As seen in the picture, queues create a new thread, so this pipeline runs in 3 threads. Pipelines with more than one sink usually need to be multithreaded, because, to be synchronized, sinks usually block execution until all other sinks are ready, and they cannot get ready if there is only one thread, being blocked by the first sink.
Request pads
In Basic tutorial 3: Dynamic
pipelines we saw
an element (uridecodebin
) which had no pads to begin with, and they
appeared as data started to flow and the element learned about the
media. These are called Sometimes Pads, and contrast with the
regular pads which are always available and are called Always Pads.

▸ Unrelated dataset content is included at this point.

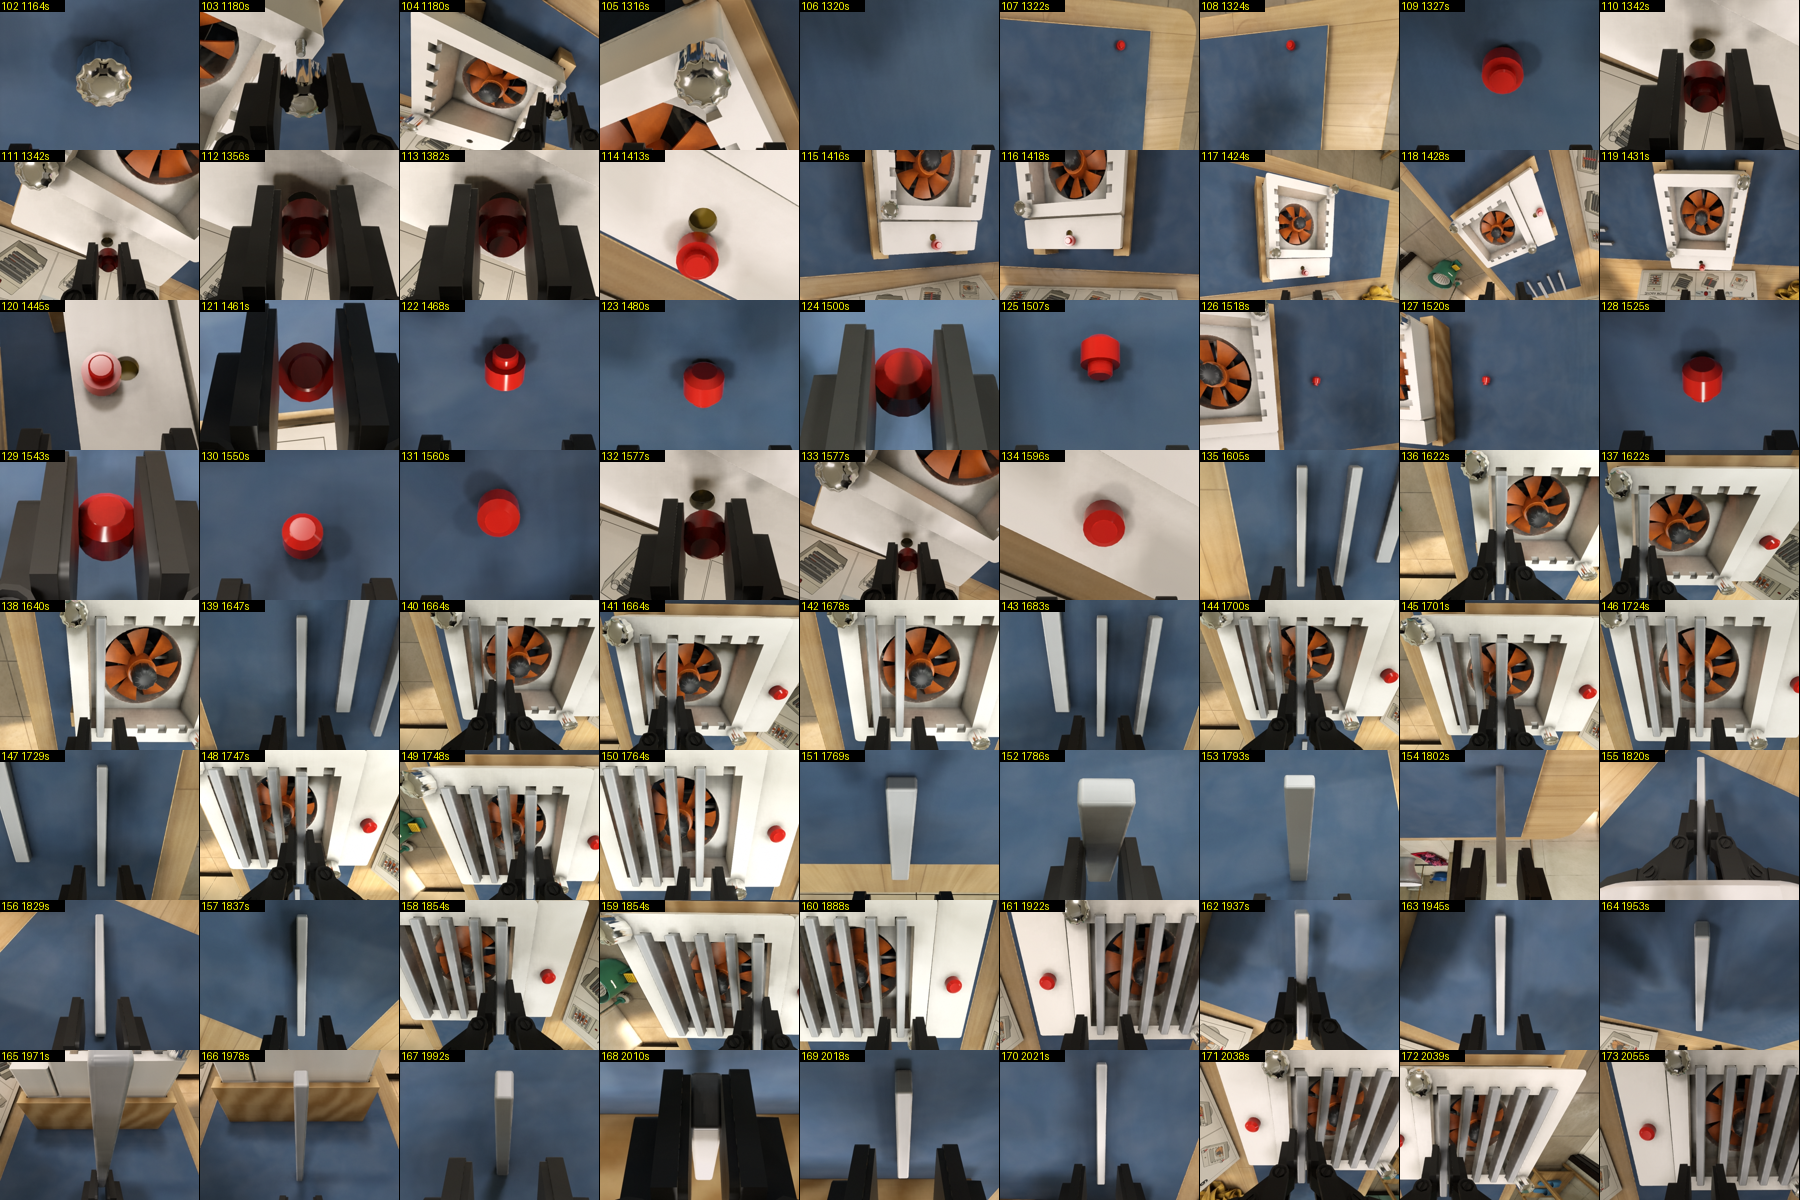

The third kind of pad is the Request Pad, which is created on
demand. The classical example is the tee
element, which has one sink
pad and no initial source pads: they need to be requested and then
tee
adds them. In this way, an input stream can be replicated any
number of times. The disadvantage is that linking elements with Request
Pads is not as automatic, as linking Always Pads, as the walkthrough for
this example will show.
Also, to request (or release) pads in the PLAYING
or PAUSED
states, you
need to take additional cautions (Pad blocking) which are not described
in this tutorial. It is safe to request (or release) pads in the NULL
or
READY
states, though.
Without further delay, let's see the code.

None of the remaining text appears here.